Je tiens à rappeler le rôle joué par le Sénat au titre de ce texte de loi. Pour la presse écrite, la Haute Assemblée a garanti un meilleur équilibre entre le Conseil supérieur des messageries de presse, le CSMP, et l’Autorité de régulation et de distribution de la presse, l’ARDP, et cela dans le respect des règles de la concurrence.

Par ailleurs, le Sénat a pris toute sa part à la réforme de la gouvernance de l’AFP. Certes, l’accord atteint en commission mixte paritaire ne reprend pas notre proposition de création d’un conseil de surveillance ; mais, sur le fond, il retient l’essentiel des solutions avancées par la Haute Assemblée afin de donner de véritables pouvoirs à une instance indépendance, à savoir le Conseil supérieur. Auprès de la commission financière, cet organe veillera au respect des engagements pris par notre pays vis-à-vis de la Commission européenne. J’ajoute qu’il aura tous les moyens de se prononcer quant à la stratégie de l’AFP et, surtout, qu’il lui incombera de veiller à la pérennité de cette instance.

Madame la ministre, je me permets d’insister sur ce point : l’AFP est une très belle maison, au service de laquelle œuvrent des journalistes passionnés par leur métier. Chacun le sait, il s’agit d’une grande agence mondiale. Néanmoins, force est de rappeler que cette institution subit une situation financière tendue, du fait d’un endettement élevé, que le mécanisme dit « de filiale technique de moyens » va encore accentuer. En effet, l’AFP a été autorisée à souscrire un nouvel emprunt d’un montant de 26 millions d’euros. Or elle a déjà déconsolidé une partie de sa dette, en souscrivant un crédit-bail au titre de son siège.

Bref, cette entreprise publique n’a pas le droit à l’erreur, d’autant qu’elle ne dispose pas de capital propre. De surcroît, par l’accord qu’il a conclu avec la Commission européenne, sur des bases parfaitement correctes et honorables, le gouvernement français s’est interdit de donner, à l’avenir, de nouvelles garanties.

Gardons bien à l’esprit que l’APF doit absolument réussir : il est indispensable que le plan d’investissement dont elle fait l’objet soit couronné de succès.

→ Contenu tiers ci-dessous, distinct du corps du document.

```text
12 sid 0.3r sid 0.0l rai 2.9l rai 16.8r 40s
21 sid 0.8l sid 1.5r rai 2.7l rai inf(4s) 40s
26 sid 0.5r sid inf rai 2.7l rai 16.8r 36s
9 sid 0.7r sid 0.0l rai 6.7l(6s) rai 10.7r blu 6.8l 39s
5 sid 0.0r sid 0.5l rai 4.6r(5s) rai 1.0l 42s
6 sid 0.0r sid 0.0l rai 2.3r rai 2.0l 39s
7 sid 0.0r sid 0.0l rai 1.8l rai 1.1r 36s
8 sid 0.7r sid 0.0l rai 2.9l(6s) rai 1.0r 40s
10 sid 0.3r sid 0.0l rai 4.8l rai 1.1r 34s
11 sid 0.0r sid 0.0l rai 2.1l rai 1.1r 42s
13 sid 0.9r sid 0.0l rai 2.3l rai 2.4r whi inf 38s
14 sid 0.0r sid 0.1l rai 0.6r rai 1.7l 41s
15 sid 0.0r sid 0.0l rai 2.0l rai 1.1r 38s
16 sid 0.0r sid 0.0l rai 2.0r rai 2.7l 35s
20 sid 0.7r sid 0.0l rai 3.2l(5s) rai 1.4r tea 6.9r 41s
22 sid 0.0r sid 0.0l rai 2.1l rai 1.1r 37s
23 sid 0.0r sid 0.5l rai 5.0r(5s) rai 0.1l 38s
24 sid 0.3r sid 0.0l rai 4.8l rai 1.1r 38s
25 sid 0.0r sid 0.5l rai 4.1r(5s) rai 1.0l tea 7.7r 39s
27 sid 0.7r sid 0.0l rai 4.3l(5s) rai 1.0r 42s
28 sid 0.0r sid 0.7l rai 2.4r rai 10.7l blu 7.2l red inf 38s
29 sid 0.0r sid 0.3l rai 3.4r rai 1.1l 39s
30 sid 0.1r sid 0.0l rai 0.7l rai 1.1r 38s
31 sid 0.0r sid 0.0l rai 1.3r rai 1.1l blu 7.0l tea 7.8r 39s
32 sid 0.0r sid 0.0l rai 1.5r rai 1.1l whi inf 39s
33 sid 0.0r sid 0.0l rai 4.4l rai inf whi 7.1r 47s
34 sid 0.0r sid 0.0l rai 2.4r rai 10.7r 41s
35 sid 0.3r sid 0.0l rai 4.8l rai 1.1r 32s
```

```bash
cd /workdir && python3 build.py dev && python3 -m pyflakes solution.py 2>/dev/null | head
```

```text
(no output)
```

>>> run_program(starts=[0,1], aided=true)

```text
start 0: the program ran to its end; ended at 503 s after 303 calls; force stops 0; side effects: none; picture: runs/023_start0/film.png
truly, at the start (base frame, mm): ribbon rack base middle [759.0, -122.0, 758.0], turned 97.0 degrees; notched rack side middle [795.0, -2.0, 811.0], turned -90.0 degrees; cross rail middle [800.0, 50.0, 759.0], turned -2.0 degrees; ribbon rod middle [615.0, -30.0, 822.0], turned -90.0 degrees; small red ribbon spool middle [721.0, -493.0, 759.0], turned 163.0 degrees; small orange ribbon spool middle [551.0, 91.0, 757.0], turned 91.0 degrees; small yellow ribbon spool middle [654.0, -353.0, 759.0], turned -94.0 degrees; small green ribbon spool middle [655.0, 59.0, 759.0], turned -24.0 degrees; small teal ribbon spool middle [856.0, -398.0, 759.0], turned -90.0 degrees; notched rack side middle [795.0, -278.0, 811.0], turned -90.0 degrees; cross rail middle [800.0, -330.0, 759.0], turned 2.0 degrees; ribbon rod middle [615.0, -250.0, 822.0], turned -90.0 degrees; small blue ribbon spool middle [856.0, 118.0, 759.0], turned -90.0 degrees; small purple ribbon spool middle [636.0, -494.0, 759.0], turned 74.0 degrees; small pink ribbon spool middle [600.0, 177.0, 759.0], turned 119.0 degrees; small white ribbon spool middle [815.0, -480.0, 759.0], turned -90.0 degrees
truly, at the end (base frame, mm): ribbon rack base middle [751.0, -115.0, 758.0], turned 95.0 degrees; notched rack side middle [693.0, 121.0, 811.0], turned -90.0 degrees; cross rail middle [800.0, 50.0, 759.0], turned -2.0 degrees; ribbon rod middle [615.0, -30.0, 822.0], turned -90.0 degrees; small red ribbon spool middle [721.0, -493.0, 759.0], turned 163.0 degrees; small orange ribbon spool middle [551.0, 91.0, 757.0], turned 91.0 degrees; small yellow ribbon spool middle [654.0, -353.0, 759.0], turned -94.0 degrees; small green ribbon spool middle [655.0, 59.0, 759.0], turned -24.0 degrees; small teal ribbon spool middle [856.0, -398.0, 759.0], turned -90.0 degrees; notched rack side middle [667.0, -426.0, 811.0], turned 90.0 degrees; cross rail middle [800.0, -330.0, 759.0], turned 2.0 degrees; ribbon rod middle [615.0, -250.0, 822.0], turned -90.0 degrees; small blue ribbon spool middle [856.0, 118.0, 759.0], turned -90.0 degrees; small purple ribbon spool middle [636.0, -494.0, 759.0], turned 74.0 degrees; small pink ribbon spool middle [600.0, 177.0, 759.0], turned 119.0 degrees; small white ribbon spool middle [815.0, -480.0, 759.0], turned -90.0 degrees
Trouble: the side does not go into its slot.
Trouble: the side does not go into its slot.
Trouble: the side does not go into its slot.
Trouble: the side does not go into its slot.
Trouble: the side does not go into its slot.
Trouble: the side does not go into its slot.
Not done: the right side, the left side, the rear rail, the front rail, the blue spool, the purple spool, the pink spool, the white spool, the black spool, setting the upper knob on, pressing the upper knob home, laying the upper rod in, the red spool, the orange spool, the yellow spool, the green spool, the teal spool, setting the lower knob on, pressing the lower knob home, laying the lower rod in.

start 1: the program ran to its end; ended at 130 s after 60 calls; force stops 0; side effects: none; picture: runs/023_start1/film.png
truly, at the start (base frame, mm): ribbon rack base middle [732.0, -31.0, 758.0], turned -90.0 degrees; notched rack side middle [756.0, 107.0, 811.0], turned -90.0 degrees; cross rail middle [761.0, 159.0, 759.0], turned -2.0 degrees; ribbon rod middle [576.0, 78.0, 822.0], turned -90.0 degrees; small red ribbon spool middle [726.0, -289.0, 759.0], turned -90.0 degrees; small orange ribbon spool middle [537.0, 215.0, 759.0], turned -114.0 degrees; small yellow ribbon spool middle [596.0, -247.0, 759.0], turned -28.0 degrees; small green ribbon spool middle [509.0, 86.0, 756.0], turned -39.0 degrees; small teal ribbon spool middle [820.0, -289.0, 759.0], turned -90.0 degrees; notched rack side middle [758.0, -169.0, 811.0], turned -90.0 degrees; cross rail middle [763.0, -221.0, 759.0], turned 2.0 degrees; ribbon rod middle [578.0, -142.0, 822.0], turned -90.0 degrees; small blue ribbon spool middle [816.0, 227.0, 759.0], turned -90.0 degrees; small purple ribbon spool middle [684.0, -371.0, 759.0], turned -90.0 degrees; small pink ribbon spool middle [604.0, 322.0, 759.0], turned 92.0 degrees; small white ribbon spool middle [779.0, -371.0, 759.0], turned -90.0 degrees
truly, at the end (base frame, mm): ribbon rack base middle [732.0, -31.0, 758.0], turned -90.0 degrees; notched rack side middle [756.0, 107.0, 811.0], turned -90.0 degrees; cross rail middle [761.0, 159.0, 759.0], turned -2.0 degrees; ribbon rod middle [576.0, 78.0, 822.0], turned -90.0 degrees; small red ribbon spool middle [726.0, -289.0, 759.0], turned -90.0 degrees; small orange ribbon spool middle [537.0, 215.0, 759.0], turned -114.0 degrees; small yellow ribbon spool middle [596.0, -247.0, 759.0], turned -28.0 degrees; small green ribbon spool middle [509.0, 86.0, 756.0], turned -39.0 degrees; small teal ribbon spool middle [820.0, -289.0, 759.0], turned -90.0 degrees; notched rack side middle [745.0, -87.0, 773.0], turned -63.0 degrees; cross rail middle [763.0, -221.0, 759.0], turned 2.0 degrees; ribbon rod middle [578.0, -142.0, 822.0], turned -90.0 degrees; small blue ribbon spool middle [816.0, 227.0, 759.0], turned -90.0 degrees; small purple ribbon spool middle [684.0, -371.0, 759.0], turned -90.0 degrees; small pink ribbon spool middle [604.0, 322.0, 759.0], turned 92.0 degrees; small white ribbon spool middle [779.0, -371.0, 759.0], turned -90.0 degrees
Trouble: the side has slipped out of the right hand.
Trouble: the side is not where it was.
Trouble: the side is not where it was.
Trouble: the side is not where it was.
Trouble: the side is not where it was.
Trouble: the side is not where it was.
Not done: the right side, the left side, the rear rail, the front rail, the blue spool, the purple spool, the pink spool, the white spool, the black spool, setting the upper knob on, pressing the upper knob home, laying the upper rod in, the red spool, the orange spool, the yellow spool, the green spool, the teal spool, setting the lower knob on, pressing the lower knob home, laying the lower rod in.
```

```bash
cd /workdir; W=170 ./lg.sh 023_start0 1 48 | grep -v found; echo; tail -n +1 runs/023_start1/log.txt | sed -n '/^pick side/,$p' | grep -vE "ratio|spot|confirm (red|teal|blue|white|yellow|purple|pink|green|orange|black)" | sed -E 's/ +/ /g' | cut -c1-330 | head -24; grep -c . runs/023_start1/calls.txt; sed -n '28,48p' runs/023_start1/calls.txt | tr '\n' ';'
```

À ce titre, ce programme doit être suivi de très près, d’où l’importance d’une gouvernance plus forte.

À l’heure où, par ailleurs, la gouvernance des sociétés de l’audiovisuel public est en débat, il me semble opportun de souligner toute l’utilité que présente la recherche d’un large consensus, entre les deux assemblées, d’une part, et entre les différentes sensibilités politiques qu’elles abritent, de l’autre, pour définir la gouvernance des grands médias publics.

À l’avenir, sans doute pourrons-nous nous inspirer de cette expérience réussie dont a bénéficié l’AFP – je songe en particulier à ce que j’ai appelé « une gouvernance plus musclée » – pour d’autres sociétés de l’audiovisuel public, dont la gouvernance trahirait aujourd’hui quelques limites...

Pour l’heure, je tiens à remercier Mme la présidente de la commission de la culture de la part qu’elle a prise à l’accord conclu avec l’Assemblée nationale. Je remercie également l’ensemble de nos collègues, quelles que soient les travées sur lesquelles ils siègent, de leur contribution à l’élaboration de la solution dégagée.

Bien entendu, j’invite le Sénat à adopter cette proposition de loi, telle qu’elle sera modifiée par les amendements proposés par le Gouvernement ; à cet égard, je remercie de nouveau Mme la ministre d’avoir accepté de lever le gage ! (Applaudissements.)